Локкарт следил за происходящим в России с большим вниманием. Незадолго до поездки Муры в Москву он был в Париже, и так случилось, что очень часто, когда он ездил в Париж, она тоже приезжала туда. Она любила русские рестораны с русской едой, не те, в которых бывшие генералы и губернаторы получали на чай за поданные клиентам калоши, а те, попроще и победней, где-нибудь в пятнадцатом или четырнадцатом округе Парижа, где пелись цыганские романсы под гитару и под конец вечера публика подпевала хором, где можно было как-то особенно сладко и грустно вспомнить московские ночи 1918 года, цыганку Марию Николаевну и последних извозчиков, возивших Брюса и ее на московскую окраину.
– Господин Лохарь! – кричали извозчики Локкарту. – Садись, прокачу! – И они мчались по темным улицам, а потом исчезли и извозчики, когда лошадей убили на мясо.
В русских кабаках Парижа все отвечало непонятным ему самому образом его тайным эмоциональным требованиям: и музыка, и свет действовали на него с того момента, когда он входил в чадный, накуренный зал. Он и Мура, как он потом вспоминал, редко говорили о прошлом: «Наши цыганские годы давно были позади». Он приезжал в Париж в конце 1930-х годов на пути из Праги или Будапешта в Лондон; она звонила ему, и они встречались на улице Фондари, дом 72, в «русском кабаре», иногда в обществе ее сестры Анны и ее мужа Кочубея или какого-нибудь ее старинного друга царских времен, может быть, сослуживца ее брата или покойного Мосолова, какого-нибудь блестящего, холеного дипломата, сейчас служащего в Париже дворником, ночным сторожем или вышибалой.
Горели фонарики. В кабаре, убогом и полутемном, люди пили водку, оплакивали прошлое:
«Высокий пианист, эмигрант, аристократ по виду, чудно играл на разбитом пианино. Отличный гитарист, кавказец, и пожилая дама в черном платье, изображавшая цыганку, с увядшими белыми кружевами у ворота и длинным рядом фальшивого жемчуга на шее.

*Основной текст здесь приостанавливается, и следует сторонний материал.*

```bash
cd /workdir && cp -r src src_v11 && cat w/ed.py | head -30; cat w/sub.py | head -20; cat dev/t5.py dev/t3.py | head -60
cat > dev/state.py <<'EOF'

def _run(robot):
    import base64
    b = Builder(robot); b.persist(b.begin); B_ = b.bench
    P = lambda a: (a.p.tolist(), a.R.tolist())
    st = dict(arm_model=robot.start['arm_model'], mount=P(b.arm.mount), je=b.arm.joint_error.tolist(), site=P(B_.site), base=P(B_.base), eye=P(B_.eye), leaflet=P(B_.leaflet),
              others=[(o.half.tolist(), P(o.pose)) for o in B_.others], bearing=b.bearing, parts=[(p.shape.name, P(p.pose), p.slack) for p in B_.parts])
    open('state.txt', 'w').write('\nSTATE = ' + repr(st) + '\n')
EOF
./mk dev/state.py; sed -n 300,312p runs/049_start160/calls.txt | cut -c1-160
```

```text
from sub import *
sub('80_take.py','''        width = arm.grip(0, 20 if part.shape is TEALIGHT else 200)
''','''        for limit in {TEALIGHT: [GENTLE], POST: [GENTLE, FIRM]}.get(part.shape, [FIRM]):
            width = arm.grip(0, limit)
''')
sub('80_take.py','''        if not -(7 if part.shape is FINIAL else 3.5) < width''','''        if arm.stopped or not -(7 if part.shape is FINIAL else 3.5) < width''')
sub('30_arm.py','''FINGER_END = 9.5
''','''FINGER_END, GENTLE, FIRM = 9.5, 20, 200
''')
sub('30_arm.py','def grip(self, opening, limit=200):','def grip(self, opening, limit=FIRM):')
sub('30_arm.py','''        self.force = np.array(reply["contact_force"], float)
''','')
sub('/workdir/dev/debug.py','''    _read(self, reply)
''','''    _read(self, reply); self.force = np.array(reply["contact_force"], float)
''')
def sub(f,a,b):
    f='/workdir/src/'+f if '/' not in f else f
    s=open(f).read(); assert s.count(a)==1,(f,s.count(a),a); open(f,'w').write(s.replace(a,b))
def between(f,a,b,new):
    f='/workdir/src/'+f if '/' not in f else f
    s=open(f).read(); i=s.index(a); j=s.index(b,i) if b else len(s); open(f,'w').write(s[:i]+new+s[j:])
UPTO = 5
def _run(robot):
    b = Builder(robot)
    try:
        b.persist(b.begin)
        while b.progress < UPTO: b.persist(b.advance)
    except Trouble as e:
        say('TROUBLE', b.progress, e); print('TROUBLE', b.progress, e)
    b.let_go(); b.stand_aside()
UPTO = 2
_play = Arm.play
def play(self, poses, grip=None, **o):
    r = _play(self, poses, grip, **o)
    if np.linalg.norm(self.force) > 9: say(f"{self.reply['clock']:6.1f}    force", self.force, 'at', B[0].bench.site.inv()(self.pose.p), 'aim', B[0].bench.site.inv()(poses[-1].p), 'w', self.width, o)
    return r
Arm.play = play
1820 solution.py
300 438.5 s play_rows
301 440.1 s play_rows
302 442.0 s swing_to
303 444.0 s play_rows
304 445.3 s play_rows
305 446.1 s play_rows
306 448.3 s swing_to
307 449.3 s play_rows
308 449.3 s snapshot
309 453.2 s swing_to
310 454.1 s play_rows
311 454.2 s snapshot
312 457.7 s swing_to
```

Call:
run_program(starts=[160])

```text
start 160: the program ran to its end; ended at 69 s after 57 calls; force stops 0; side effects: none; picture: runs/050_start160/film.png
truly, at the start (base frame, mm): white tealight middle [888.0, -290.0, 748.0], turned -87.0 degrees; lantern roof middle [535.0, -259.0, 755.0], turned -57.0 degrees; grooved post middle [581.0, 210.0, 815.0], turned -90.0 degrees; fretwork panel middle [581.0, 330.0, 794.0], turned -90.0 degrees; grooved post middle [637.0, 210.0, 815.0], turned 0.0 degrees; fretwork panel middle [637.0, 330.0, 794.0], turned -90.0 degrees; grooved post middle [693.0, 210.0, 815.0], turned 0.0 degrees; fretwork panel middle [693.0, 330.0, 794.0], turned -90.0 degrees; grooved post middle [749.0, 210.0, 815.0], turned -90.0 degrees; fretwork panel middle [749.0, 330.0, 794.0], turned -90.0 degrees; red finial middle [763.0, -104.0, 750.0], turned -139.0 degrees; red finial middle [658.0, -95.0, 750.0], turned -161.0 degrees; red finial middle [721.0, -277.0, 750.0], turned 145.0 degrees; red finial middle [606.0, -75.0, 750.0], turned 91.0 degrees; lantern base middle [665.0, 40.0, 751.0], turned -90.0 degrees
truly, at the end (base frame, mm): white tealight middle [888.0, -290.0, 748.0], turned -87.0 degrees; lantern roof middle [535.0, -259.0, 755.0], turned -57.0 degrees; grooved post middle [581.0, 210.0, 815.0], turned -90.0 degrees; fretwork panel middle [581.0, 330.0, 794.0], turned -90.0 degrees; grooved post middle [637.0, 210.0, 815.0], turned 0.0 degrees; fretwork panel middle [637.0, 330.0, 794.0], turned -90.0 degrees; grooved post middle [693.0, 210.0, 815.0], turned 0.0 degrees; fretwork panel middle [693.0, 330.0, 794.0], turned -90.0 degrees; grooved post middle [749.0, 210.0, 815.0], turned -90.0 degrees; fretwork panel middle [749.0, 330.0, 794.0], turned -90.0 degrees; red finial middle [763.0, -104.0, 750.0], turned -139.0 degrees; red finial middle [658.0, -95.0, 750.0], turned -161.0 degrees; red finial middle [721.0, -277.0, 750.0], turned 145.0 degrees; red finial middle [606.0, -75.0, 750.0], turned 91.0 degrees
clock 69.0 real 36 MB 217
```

Но голос был настоящий, не хуже тех, которые я раньше слышал в таких местах, и, пока она пела все мои старые любимые романсы своим глубоким, слегка дрожащим контральто, которое есть непременная принадлежность каждой цыганки, туман, лежащий между моим настоящим и далеким прошлым, начинал подниматься. Под конец, после долгого пения, она пела старую мелодию – песню изгнанников: „Молись, кунак!" Исполнение этой песни было запрещено на французском радио по просьбе советского правительства; она звучала так печально в этом темном маленьком кабаре, что я всегда бывал тронут. Я вспоминал Есенина, молодого русского крестьянского поэта, чей краткий пламень горел в Москве в первые годы революции. Женщина в темном платье с белыми кружевами пела:
Я взглянул на Муру. Ее глаза неподвижно смотрели в потолок, в них были слезы. Цыганские песни не приносят забвения. Они, наоборот, растравляют память, заставляют вспоминать прошлое… Но ни Муре, ни мне, сквозь годы нашей жизни, не было дороги обратно».